The accessibility of HIV-infected Poor Women to the Prevention of Mother to Child Transmission Service in Surakarta Indonesia
Abstract
Background: HIV transmission from HIV-infected mother to child can occur through pregnancy, birth and lactation process; therefore, there should be Prevention of Mother to Child Transmission or PMTCT. Aims & Objectives: This research aimed to study the HIV-infected poor women’s accessibility to the Prevention of Mother to Child Transmission Service in Surakarta Indonesia. Material & Methods: This study was a qualitative research with explorative approach conducted in October-December 2015 and HIV-infected poor women as the unit of analysis. The sampling technique used was maximum variation sampling. Techniques of collecting data used were observation, in-depth interview and documentation, while data analysis was conducted using an Interactive Model of analysis with materialist theory.

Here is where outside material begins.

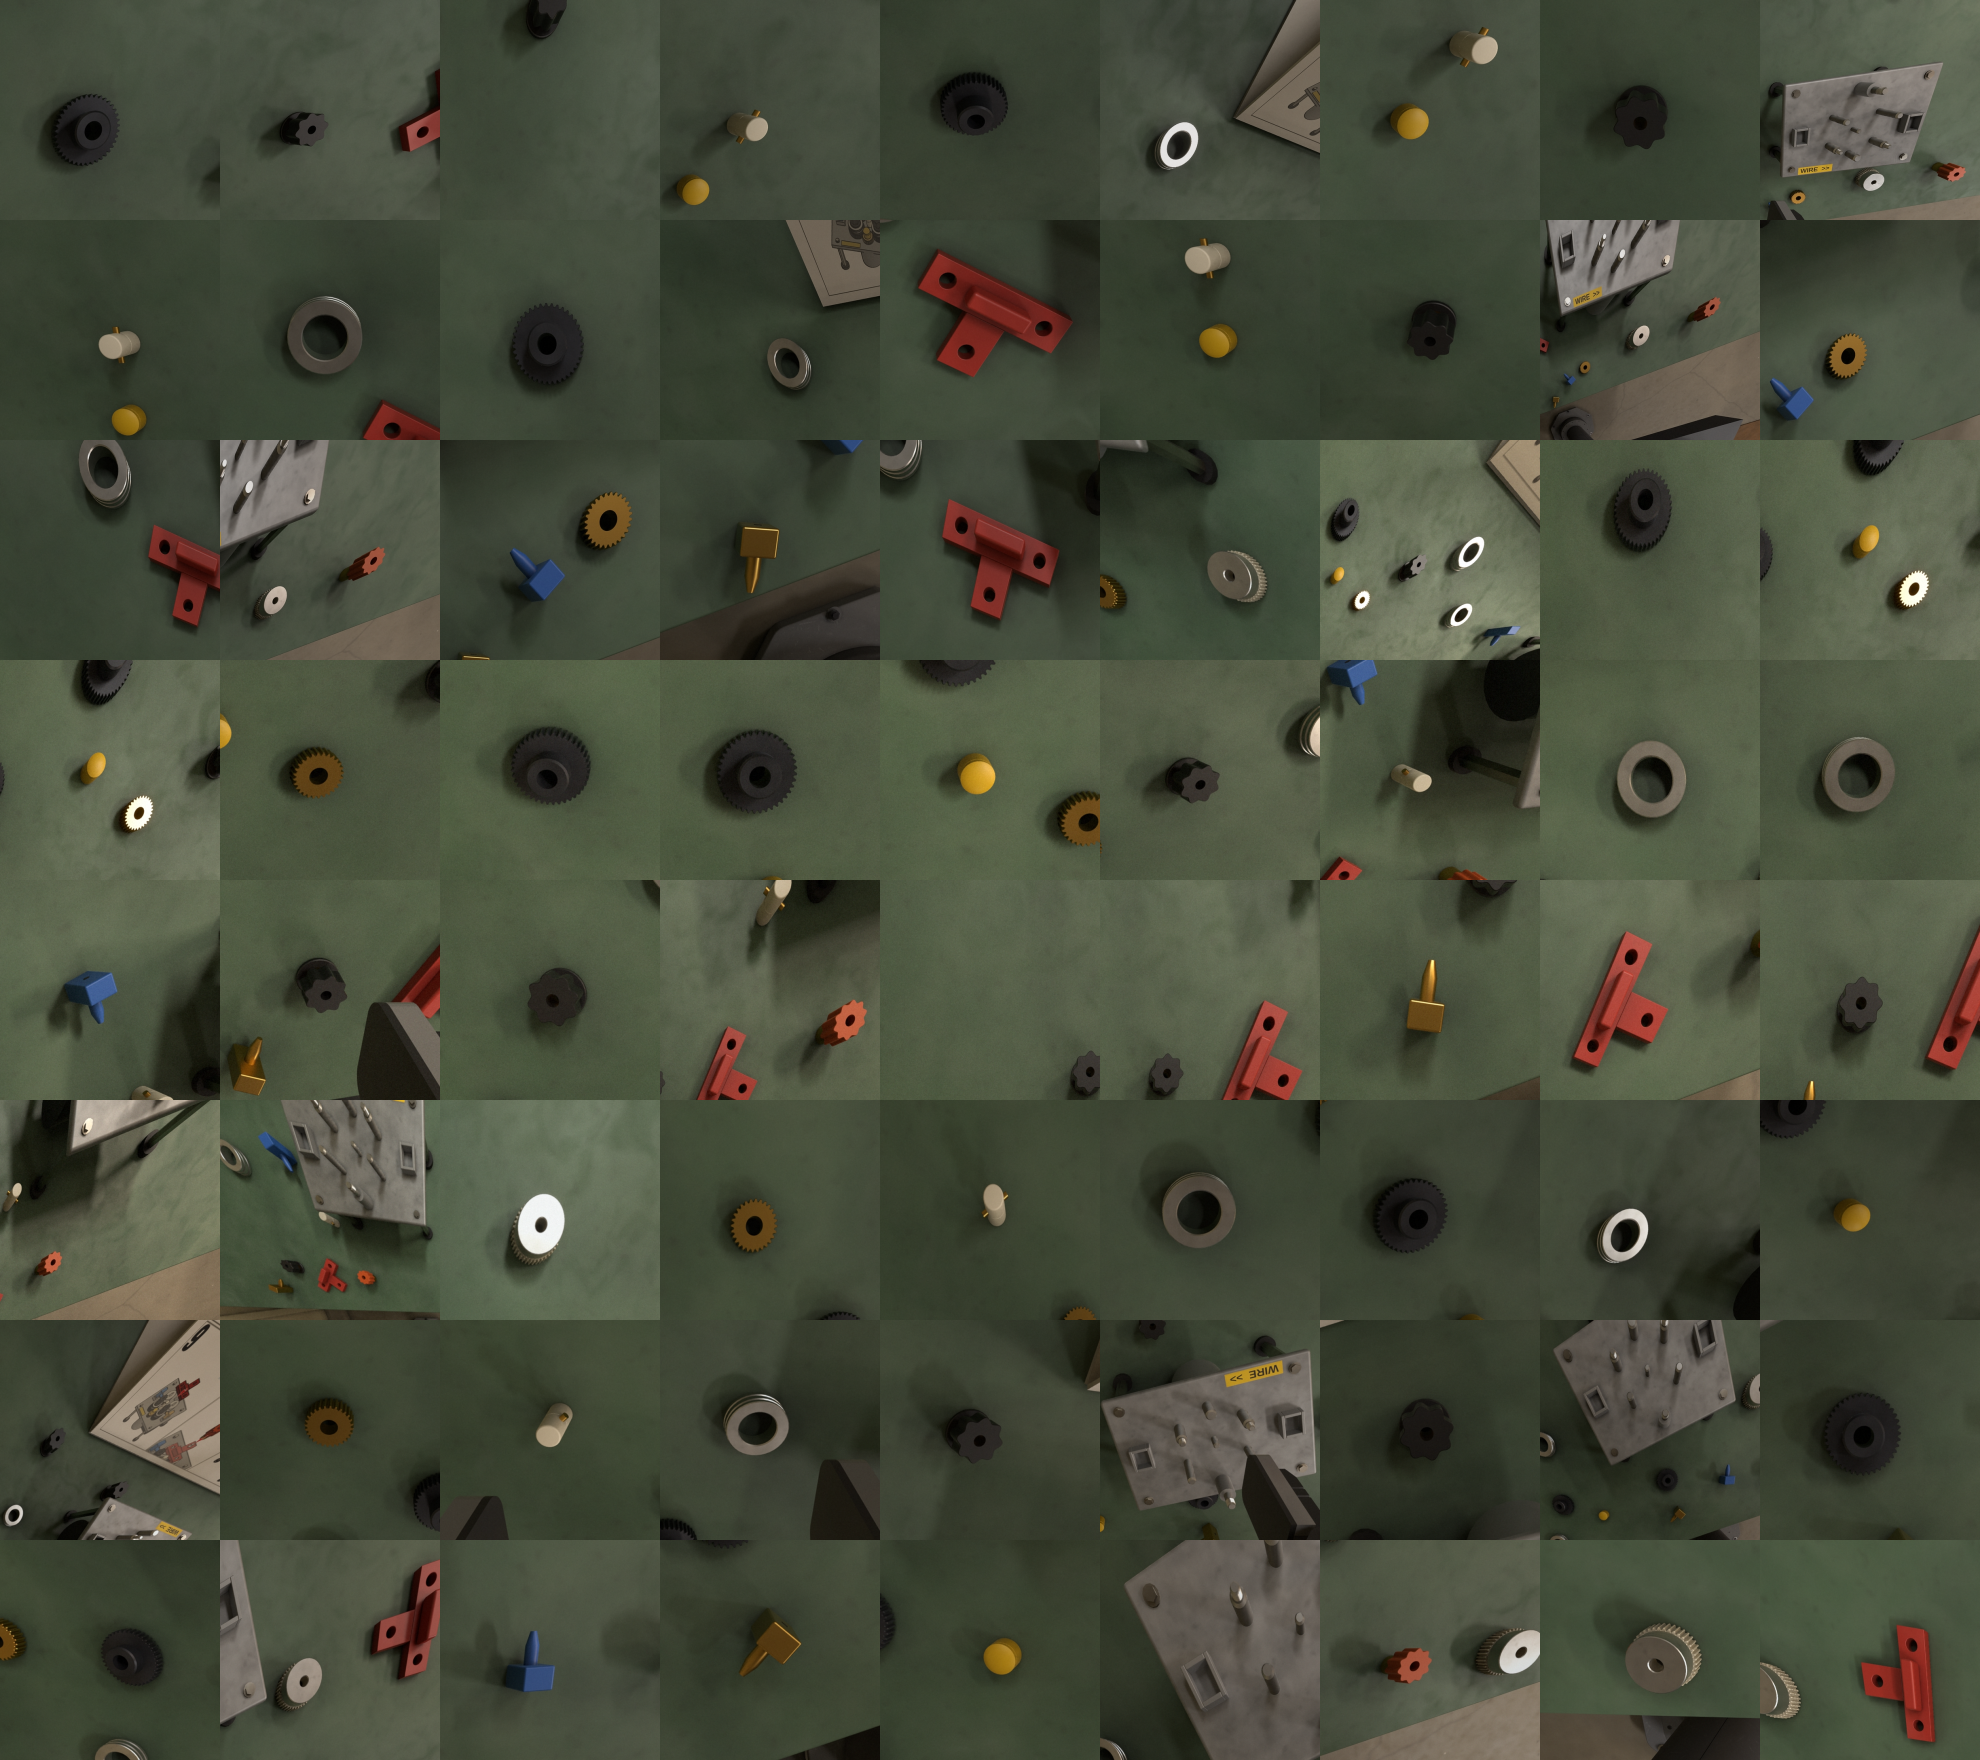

Results: Structural, financial and personal or cultural constraints were found: less target-appropriate health insurance policy, expensive cost of delivery with section caesarian surgery and breastfeed-substituting formula milk, and limited knowledge, experience and negotiation with the service provider leading to the HIV-infected Poor Women’s limited accessibility to comprehensive and sustainable PMTCT. PMTCT socialization, the giving-birth insurance and Food Supplementation program activation by Empowerment Work Group in AIDS Coping Commission in Surakarta City was the opportunity to access PMTCT service. Conclusion: Although PMTCT resulted in some problems, particularly formula milk administration and delivery process with section caesarian surgery, this attempt should be taken to make the baby born healthy. For that reasons, PMTCT service and health insurance should be improved from beneficiary data to accessible and sustainable procedure.